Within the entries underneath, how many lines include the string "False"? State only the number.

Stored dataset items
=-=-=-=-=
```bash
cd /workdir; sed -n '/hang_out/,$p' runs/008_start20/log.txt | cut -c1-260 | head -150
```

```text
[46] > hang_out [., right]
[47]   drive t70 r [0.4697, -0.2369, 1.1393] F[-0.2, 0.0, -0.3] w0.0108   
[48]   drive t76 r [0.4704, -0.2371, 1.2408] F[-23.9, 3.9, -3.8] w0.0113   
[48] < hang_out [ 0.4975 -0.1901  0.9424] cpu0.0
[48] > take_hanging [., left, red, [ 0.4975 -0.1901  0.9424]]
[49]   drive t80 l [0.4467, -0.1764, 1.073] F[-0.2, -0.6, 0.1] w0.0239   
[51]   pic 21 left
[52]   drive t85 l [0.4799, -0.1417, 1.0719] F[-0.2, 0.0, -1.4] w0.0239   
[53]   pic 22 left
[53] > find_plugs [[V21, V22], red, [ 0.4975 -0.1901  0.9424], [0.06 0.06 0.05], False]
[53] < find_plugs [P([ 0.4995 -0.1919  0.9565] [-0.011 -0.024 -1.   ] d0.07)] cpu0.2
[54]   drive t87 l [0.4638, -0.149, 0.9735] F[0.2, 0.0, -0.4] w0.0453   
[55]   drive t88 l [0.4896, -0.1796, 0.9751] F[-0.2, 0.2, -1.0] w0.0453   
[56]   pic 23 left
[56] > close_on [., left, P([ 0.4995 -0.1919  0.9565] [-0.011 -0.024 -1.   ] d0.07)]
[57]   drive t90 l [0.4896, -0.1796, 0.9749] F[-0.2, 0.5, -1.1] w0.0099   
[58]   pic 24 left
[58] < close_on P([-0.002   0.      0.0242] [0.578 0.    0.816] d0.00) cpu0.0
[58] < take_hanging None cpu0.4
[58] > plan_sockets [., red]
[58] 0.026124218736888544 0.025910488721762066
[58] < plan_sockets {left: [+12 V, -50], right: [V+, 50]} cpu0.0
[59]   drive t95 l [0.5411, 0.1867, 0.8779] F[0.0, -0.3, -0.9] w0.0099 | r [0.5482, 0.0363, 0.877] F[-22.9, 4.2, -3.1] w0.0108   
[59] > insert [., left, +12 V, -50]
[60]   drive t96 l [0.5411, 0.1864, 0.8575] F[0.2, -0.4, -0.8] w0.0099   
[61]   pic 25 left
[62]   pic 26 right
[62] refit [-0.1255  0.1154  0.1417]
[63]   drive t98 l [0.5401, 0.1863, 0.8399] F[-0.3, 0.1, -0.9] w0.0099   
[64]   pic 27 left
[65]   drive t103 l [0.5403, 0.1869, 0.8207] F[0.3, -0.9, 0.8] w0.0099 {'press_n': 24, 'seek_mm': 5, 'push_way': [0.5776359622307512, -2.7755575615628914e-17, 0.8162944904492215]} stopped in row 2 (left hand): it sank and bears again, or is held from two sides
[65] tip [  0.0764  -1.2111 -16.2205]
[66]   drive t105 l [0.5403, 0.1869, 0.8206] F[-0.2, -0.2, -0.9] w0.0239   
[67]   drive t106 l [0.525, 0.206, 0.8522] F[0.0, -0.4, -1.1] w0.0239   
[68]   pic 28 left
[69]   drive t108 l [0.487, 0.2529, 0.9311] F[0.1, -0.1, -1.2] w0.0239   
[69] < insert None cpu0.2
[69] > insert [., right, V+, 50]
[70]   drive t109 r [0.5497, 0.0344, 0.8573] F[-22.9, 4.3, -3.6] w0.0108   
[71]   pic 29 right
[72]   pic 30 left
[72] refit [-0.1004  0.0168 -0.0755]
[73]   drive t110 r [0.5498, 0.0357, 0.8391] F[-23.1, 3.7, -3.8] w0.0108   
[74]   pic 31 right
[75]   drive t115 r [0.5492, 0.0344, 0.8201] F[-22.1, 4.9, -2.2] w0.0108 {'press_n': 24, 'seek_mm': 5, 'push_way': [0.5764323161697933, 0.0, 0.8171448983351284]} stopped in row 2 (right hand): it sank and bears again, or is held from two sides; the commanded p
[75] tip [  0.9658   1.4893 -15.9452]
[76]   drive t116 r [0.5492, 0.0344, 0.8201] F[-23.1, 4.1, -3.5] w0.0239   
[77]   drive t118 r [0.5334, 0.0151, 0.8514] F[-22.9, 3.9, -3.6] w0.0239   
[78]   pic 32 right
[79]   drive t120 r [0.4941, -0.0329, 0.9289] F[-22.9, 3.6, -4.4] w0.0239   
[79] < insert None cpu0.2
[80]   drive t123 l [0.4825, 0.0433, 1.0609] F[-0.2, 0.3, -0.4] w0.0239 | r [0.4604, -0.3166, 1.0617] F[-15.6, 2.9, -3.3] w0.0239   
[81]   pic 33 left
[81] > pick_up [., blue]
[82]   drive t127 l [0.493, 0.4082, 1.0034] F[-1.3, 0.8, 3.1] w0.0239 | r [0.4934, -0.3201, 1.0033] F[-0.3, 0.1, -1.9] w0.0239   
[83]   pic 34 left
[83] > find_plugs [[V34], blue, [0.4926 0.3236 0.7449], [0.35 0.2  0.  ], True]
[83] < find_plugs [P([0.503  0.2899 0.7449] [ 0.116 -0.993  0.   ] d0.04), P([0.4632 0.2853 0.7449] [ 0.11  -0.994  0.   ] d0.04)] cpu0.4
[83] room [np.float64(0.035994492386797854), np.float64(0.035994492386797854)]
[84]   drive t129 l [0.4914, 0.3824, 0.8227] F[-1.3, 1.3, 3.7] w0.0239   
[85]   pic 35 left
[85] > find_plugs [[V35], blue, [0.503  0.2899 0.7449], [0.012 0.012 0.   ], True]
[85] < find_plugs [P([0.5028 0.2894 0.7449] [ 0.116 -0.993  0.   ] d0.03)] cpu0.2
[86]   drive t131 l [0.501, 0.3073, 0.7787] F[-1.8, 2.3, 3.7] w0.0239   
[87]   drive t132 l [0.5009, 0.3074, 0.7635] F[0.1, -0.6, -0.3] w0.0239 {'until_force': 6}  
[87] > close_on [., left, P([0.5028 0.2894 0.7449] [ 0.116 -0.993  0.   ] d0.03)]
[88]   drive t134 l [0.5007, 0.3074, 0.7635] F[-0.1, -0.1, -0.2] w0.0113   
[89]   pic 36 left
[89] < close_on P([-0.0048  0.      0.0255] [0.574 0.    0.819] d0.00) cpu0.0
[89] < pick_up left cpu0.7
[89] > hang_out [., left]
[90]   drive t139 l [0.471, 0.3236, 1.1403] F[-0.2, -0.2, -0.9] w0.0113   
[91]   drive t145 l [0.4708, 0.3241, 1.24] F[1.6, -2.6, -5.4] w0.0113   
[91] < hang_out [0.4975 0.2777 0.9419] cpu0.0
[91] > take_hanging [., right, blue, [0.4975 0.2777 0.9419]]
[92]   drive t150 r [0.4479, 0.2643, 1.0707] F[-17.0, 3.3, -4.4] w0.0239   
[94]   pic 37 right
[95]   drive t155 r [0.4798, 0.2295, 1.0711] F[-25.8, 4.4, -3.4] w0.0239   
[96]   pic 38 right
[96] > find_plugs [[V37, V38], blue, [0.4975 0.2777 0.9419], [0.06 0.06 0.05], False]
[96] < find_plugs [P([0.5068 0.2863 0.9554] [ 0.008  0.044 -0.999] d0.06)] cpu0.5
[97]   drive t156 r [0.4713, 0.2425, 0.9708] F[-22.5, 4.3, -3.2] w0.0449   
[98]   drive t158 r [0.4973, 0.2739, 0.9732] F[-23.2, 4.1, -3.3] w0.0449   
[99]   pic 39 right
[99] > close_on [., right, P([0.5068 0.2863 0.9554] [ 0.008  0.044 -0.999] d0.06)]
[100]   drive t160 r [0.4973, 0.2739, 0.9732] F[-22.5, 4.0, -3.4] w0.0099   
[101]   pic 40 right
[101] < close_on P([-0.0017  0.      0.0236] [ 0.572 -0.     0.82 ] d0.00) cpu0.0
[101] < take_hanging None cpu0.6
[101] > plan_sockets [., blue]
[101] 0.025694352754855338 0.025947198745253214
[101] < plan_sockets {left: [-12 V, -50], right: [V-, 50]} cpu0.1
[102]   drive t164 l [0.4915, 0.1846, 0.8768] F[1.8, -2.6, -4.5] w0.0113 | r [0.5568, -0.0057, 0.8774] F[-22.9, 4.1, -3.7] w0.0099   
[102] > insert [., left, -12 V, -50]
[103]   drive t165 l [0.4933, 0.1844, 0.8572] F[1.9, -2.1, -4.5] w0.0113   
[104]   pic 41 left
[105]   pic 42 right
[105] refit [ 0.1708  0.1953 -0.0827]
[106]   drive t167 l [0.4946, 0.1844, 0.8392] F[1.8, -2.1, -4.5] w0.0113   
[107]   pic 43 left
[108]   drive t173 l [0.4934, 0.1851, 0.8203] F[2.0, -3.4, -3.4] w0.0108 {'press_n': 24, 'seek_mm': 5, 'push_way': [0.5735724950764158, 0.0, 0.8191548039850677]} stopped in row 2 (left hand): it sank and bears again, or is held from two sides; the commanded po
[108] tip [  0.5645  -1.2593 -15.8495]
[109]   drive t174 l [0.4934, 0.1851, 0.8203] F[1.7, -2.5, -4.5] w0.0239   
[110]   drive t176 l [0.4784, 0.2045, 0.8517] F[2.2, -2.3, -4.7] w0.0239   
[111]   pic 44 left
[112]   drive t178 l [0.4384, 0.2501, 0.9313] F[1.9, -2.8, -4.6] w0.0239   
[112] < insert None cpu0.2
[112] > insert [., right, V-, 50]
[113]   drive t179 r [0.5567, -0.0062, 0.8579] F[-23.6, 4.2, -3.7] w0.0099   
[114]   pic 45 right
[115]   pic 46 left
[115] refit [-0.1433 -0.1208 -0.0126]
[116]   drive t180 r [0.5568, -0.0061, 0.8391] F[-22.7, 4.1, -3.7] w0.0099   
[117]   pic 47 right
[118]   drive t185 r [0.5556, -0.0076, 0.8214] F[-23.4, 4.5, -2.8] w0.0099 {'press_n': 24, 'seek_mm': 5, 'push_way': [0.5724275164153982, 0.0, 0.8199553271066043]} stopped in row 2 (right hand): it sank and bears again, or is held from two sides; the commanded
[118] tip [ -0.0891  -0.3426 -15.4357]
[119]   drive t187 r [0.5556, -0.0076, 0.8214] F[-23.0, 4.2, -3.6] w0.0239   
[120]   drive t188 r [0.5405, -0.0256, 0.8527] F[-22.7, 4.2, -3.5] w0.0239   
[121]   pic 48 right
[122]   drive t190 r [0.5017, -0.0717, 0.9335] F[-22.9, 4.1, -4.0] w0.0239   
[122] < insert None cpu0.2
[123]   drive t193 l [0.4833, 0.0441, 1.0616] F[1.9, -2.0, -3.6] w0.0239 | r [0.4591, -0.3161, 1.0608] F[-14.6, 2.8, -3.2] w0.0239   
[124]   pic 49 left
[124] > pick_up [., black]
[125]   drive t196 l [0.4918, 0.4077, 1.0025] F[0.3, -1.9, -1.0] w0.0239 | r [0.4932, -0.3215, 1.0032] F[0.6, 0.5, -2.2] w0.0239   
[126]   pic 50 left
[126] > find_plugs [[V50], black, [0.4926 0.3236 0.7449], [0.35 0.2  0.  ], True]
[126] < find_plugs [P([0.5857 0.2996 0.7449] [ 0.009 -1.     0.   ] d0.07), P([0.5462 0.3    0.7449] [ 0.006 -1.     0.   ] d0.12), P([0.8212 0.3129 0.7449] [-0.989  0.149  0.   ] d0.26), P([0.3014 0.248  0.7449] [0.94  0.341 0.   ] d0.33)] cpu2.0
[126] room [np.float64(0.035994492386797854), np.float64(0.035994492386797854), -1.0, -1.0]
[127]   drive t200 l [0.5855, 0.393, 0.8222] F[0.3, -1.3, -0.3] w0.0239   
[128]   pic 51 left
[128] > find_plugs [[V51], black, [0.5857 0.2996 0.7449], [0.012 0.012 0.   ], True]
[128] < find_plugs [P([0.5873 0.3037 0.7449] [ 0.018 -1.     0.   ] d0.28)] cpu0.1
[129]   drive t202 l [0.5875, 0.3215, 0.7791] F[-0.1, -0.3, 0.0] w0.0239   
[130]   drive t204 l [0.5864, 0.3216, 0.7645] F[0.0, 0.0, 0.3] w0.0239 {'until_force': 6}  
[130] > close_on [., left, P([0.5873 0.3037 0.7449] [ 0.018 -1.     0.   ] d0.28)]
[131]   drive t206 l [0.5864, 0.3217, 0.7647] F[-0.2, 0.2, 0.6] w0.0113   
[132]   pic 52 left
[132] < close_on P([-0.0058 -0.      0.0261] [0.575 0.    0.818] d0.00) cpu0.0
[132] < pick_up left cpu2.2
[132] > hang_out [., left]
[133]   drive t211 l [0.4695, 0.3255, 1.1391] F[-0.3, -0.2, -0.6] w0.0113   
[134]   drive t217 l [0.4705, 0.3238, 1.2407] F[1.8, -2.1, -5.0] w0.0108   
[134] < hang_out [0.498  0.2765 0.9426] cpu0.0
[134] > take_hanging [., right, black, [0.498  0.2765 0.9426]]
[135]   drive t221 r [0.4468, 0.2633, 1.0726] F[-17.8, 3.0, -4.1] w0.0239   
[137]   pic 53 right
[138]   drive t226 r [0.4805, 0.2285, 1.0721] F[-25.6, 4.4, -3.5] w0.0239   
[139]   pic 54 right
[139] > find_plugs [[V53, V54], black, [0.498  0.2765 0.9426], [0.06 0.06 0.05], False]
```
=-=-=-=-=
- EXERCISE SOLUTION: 3